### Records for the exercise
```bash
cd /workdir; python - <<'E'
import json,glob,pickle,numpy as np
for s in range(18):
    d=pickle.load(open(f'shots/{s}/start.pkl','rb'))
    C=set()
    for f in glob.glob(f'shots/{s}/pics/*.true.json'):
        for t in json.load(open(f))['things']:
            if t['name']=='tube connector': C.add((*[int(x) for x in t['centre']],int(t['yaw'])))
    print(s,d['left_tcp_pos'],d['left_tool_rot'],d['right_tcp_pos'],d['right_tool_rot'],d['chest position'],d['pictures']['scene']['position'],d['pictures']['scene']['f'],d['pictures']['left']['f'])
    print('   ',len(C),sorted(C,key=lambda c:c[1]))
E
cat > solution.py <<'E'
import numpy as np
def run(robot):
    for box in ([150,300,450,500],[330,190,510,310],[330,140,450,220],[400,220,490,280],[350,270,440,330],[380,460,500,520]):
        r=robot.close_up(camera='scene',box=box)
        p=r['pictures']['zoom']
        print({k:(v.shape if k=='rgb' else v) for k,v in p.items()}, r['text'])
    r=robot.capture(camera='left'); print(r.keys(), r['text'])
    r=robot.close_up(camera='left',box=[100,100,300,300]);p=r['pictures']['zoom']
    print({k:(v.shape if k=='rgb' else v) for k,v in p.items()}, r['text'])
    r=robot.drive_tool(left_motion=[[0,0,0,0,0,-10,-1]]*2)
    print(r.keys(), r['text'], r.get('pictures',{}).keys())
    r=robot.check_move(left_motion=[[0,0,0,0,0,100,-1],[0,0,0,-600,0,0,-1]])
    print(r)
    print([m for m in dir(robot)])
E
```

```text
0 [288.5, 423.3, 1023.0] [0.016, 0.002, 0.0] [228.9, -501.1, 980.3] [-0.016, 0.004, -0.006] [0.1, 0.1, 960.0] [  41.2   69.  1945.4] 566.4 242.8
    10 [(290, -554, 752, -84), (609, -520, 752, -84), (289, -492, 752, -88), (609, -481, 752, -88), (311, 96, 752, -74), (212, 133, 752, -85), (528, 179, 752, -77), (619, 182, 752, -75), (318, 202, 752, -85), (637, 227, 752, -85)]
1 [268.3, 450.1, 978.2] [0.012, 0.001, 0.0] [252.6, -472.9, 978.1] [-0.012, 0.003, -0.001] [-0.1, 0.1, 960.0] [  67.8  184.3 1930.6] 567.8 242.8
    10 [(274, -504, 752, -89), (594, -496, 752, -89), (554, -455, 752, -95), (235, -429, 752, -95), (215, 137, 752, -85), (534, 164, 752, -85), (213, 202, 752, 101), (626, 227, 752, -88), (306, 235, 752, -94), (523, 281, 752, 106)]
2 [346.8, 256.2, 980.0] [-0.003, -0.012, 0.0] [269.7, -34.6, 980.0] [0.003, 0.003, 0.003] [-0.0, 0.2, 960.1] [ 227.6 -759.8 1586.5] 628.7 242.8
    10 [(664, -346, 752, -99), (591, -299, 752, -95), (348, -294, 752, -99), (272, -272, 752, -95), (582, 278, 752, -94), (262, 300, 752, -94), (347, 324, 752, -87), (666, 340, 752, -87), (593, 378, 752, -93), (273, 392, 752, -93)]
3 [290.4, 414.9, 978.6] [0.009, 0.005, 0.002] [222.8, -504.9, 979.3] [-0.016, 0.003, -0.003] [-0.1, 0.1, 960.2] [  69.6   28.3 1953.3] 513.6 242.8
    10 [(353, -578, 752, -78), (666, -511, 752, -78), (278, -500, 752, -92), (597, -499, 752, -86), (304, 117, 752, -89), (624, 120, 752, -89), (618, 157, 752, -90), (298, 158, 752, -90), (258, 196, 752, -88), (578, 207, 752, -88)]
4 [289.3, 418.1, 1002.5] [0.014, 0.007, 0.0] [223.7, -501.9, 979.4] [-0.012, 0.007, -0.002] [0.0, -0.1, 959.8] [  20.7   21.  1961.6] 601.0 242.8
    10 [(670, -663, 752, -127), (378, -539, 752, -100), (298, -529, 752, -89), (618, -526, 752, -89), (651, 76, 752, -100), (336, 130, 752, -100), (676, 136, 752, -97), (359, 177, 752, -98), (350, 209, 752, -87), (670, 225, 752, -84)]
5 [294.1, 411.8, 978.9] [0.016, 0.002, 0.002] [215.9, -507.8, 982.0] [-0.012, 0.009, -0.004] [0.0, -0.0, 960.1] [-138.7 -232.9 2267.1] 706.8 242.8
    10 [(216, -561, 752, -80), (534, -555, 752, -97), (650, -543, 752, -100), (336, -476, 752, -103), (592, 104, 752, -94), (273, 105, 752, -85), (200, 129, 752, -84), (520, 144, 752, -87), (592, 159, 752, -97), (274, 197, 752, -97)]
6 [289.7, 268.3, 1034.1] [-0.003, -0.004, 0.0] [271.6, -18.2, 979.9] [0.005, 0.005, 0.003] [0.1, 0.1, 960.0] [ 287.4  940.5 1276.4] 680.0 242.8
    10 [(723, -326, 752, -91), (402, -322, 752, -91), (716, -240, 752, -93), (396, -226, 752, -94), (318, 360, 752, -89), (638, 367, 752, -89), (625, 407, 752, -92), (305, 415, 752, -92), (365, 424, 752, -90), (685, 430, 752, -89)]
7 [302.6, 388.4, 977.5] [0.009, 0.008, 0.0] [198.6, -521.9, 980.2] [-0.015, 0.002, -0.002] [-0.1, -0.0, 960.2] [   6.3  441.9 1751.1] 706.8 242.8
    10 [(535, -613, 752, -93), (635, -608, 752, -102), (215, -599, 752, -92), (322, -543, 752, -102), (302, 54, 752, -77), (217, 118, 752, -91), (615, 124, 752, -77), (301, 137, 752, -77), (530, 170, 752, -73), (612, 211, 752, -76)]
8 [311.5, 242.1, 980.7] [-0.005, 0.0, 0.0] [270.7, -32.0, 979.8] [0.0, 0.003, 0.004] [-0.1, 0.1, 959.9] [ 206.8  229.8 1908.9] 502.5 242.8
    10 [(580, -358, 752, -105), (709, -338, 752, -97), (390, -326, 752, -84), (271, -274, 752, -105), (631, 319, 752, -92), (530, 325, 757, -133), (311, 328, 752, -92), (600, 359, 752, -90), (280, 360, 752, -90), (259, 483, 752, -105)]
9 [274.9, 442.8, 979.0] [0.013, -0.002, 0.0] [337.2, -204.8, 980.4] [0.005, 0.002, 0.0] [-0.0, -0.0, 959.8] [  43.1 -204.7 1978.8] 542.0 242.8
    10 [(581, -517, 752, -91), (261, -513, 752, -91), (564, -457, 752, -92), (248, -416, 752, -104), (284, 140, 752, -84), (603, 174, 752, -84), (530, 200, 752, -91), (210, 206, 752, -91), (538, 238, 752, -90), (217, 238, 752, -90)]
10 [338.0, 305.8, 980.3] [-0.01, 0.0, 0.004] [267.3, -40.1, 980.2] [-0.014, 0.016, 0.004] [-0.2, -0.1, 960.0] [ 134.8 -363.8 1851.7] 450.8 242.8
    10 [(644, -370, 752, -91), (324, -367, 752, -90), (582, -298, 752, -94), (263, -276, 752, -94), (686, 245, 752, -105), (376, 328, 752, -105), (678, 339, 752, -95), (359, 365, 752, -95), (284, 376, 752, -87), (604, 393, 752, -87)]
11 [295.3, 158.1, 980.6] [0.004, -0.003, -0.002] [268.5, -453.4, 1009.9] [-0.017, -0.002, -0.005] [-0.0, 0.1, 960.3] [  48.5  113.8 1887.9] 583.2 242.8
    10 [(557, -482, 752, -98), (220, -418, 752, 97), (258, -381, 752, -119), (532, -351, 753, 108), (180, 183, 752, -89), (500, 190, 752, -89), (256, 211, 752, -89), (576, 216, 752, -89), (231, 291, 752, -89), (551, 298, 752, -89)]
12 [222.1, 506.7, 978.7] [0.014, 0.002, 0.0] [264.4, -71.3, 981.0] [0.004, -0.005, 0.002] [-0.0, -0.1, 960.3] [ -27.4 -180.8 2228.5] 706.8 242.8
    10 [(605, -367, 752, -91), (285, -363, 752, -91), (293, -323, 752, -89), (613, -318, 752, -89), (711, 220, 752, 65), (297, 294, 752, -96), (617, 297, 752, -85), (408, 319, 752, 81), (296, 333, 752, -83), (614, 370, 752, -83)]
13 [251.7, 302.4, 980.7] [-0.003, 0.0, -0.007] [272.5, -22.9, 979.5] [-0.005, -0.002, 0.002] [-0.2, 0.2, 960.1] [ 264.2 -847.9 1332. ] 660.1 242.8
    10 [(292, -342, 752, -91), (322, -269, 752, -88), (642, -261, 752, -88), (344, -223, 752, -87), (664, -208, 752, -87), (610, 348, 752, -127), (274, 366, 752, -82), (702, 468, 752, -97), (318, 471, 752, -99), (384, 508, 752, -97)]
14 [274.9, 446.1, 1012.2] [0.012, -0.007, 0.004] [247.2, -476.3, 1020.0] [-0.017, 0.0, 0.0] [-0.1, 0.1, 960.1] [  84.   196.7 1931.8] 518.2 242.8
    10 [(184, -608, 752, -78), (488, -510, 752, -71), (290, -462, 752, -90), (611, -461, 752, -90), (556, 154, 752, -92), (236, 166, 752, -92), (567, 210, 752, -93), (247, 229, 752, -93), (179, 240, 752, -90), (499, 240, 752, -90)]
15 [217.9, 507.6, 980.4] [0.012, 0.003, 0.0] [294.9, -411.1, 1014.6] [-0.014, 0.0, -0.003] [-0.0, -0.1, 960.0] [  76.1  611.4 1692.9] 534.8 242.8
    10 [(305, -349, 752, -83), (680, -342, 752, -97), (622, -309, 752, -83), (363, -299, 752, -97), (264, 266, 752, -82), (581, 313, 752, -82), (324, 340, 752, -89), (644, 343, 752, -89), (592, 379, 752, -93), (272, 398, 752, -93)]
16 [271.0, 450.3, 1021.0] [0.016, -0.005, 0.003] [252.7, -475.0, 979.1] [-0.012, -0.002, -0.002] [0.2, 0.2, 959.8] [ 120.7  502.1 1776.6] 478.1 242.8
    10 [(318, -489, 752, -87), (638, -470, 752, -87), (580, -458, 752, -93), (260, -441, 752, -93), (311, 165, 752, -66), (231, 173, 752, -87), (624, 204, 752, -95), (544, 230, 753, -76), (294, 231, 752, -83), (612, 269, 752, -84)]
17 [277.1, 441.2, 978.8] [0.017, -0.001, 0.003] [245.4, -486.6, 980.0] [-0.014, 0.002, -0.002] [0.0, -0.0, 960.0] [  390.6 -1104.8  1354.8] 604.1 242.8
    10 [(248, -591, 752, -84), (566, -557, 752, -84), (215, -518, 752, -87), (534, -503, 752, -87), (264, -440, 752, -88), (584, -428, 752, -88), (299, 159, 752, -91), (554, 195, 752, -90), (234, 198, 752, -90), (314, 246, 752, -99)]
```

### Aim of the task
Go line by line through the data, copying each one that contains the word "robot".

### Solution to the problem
def run(robot):
        r=robot.close_up(camera='scene',box=box)
    r=robot.capture(camera='left'); print(r.keys(), r['text'])
    r=robot.close_up(camera='left',box=[100,100,300,300]);p=r['pictures']['zoom']
    r=robot.drive_tool(left_motion=[[0,0,0,0,0,-10,-1]]*2)
    r=robot.check_move(left_motion=[[0,0,0,0,0,100,-1],[0,0,0,-600,0,0,-1]])
    print([m for m in dir(robot)])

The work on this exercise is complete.